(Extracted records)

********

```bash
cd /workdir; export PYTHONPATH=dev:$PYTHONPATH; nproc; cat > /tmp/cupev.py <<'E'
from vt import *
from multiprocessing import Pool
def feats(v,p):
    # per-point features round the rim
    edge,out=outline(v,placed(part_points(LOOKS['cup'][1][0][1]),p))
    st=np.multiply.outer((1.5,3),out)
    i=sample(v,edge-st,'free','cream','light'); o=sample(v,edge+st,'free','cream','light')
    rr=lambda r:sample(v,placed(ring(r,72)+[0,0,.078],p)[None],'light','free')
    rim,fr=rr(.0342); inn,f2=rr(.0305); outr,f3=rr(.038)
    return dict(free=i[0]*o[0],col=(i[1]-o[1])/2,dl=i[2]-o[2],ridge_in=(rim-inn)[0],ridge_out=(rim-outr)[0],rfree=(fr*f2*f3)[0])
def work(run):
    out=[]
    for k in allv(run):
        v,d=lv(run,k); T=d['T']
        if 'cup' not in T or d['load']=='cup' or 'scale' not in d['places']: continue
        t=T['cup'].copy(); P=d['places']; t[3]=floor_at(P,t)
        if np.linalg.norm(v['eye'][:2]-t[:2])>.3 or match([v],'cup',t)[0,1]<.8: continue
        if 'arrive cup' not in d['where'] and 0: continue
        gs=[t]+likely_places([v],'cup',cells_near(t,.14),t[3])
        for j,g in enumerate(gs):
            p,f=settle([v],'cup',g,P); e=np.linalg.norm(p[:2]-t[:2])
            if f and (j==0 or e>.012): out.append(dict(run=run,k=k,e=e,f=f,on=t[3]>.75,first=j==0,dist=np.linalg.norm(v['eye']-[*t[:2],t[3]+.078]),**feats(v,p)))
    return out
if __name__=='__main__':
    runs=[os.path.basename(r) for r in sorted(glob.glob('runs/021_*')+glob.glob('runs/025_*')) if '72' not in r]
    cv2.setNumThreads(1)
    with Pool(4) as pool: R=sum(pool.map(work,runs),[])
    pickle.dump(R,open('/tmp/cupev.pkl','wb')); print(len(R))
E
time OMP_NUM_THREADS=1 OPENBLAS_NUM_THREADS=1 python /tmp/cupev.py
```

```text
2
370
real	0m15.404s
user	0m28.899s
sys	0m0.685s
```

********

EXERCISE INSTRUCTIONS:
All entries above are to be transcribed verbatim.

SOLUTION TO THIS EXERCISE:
```bash
cd /workdir; export PYTHONPATH=dev:$PYTHONPATH; nproc; cat > /tmp/cupev.py <<'E'
from vt import *
from multiprocessing import Pool
def feats(v,p):
    # per-point features round the rim
    edge,out=outline(v,placed(part_points(LOOKS['cup'][1][0][1]),p))
    st=np.multiply.outer((1.5,3),out)
    i=sample(v,edge-st,'free','cream','light'); o=sample(v,edge+st,'free','cream','light')
    rr=lambda r:sample(v,placed(ring(r,72)+[0,0,.078],p)[None],'light','free')
    rim,fr=rr(.0342); inn,f2=rr(.0305); outr,f3=rr(.038)
    return dict(free=i[0]*o[0],col=(i[1]-o[1])/2,dl=i[2]-o[2],ridge_in=(rim-inn)[0],ridge_out=(rim-outr)[0],rfree=(fr*f2*f3)[0])
def work(run):
    out=[]
    for k in allv(run):
        v,d=lv(run,k); T=d['T']
        if 'cup' not in T or d['load']=='cup' or 'scale' not in d['places']: continue
        t=T['cup'].copy(); P=d['places']; t[3]=floor_at(P,t)
        if np.linalg.norm(v['eye'][:2]-t[:2])>.3 or match([v],'cup',t)[0,1]<.8: continue
        if 'arrive cup' not in d['where'] and 0: continue
        gs=[t]+likely_places([v],'cup',cells_near(t,.14),t[3])
        for j,g in enumerate(gs):
            p,f=settle([v],'cup',g,P); e=np.linalg.norm(p[:2]-t[:2])
            if f and (j==0 or e>.012): out.append(dict(run=run,k=k,e=e,f=f,on=t[3]>.75,first=j==0,dist=np.linalg.norm(v['eye']-[*t[:2],t[3]+.078]),**feats(v,p)))
    return out
if __name__=='__main__':
    runs=[os.path.basename(r) for r in sorted(glob.glob('runs/021_*')+glob.glob('runs/025_*')) if '72' not in r]
    cv2.setNumThreads(1)
    with Pool(4) as pool: R=sum(pool.map(work,runs),[])
    pickle.dump(R,open('/tmp/cupev.pkl','wb')); print(len(R))
E
time OMP_NUM_THREADS=1 OPENBLAS_NUM_THREADS=1 python /tmp/cupev.py
```

```text
2
370
real	0m15.404s
user	0m28.899s
sys	0m0.685s
```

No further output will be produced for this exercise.